PrEP knowledge, attitudes and usage among Black African communities in England

There is overwhelming evidence of the effectiveness of PrEP at preventing HIV transmission. Public Health England has credited PrEP as a key factor for the dramatic drop in new HIV diagnoses in the UK, particularly among gay, bisexual and other men who have sex with men (GBM) (PHE, 2019). Recently, it was announced by the UK government that PrEP would become routinely available across England by autumn 2020.
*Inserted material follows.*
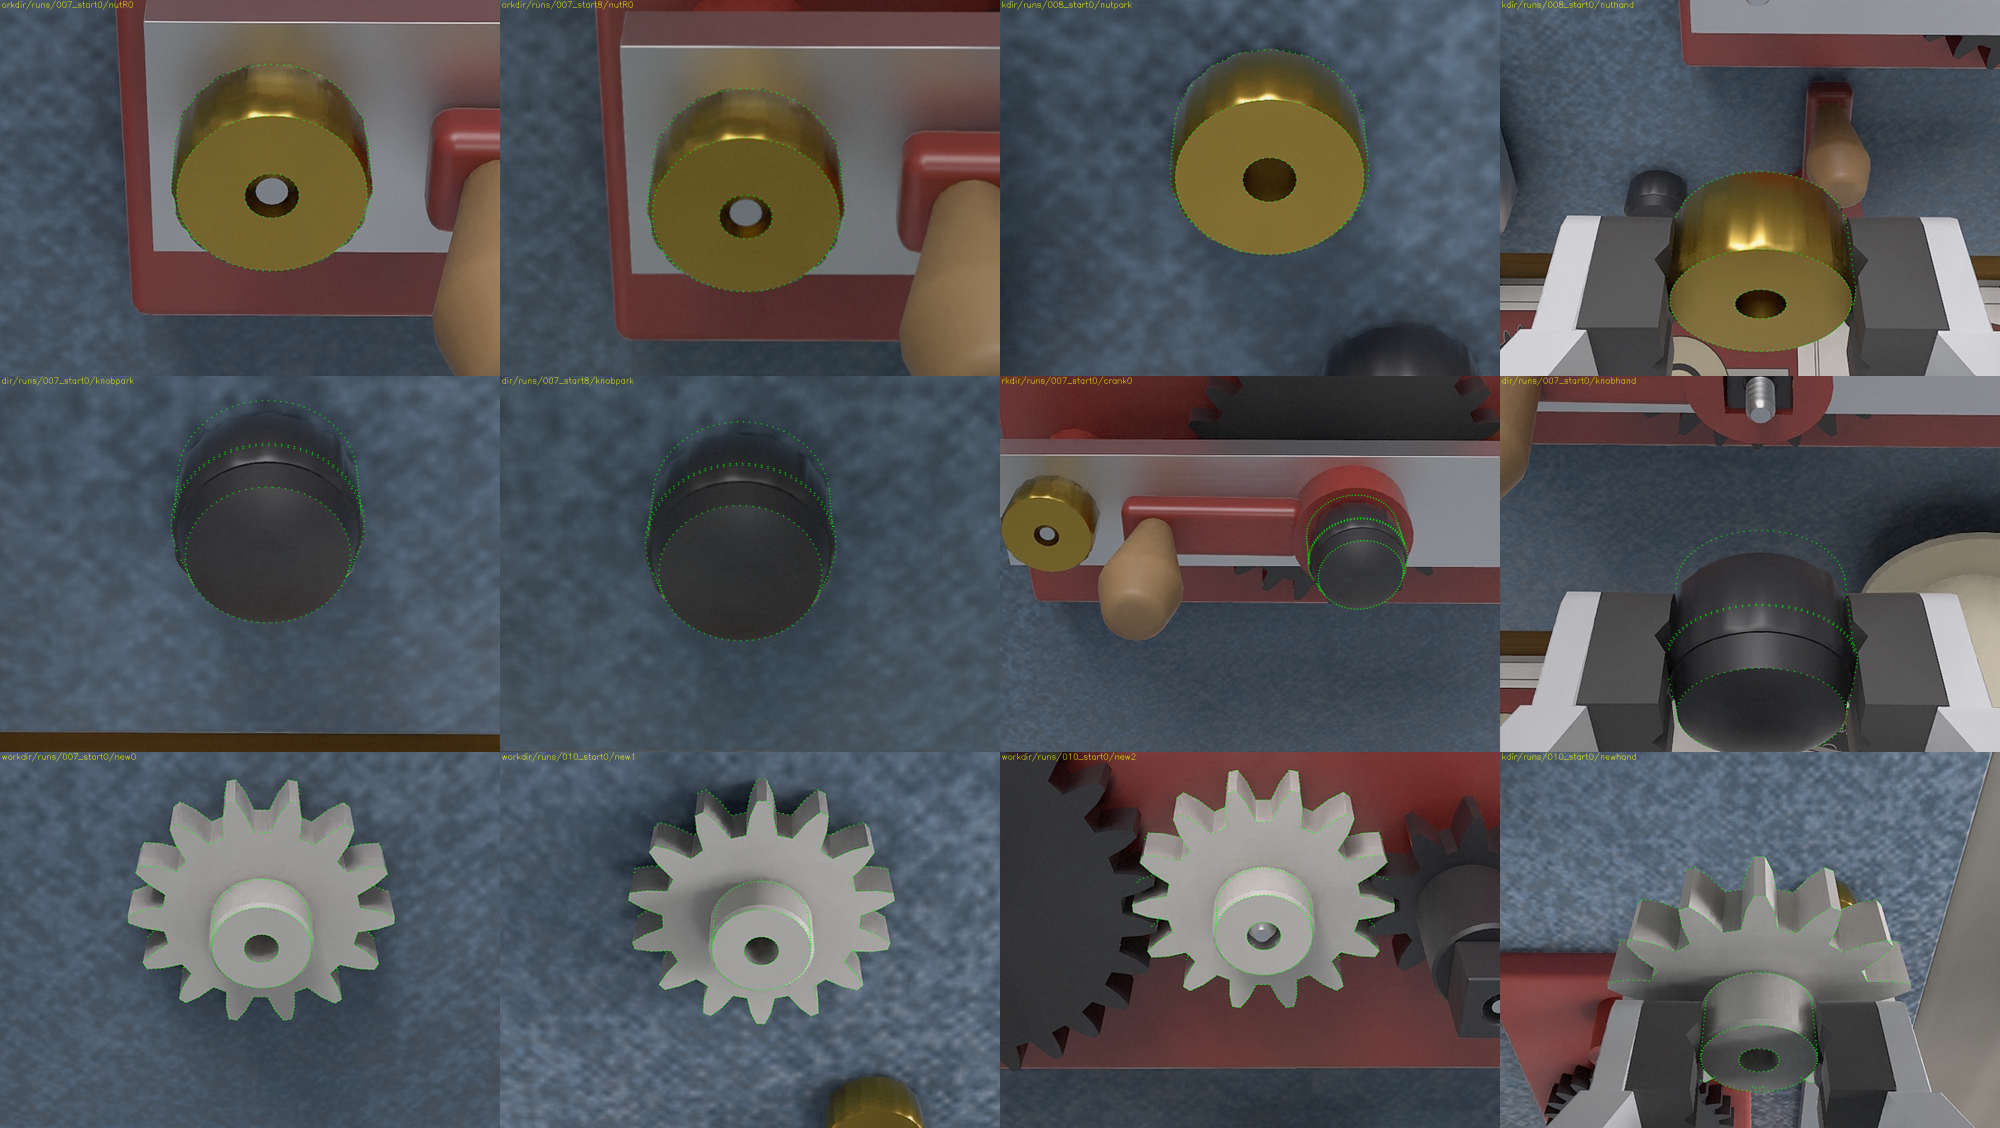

Despite making up less than 1.8% of the British population (ONS, 2020), Black Africans (BA) are over-represented in the rates of new HIV diagnoses every year. The latest figures showed that they constituted 44% of all new heterosexual HIV cases (PHE, 2019). This population stands to benefit from PrEP, however, there is very limited evidence answering the following questions:

  • Whether Black African communities in the UK are aware of PrEP.
  • Whether Black African communities in the UK are willing to use PrEP.
  • Whether Black African communities are currently using PrEP.
  • Whether the current and forthcoming access options are acceptable for Black African communities.

To determine the knowledge of and attitudes towards PrEP in BA communities in England ahead of the rollout of routine commissioning of PrEP, HIV Prevention England (HPE) is currently reviewing available research and health promotion programme data, including HPE community and evaluation survey results and PHE innovation fund reports.

Key findings

PrEP Knowledge

Initial data suggests that knowledge of PrEP is very low among BA men and women particularly compared to GBM counterparts. HPE ran a small face-to-face community survey in 2019 for BA men and women where only 22% (15/68) people were aware of PrEP. An online survey that was run as part of the It Starts With Me (ISWM) 2019 campaign evaluation found also that just 53% (124/234) of BA had heard about PrEP before, compared to 84% (465/554) of GBM.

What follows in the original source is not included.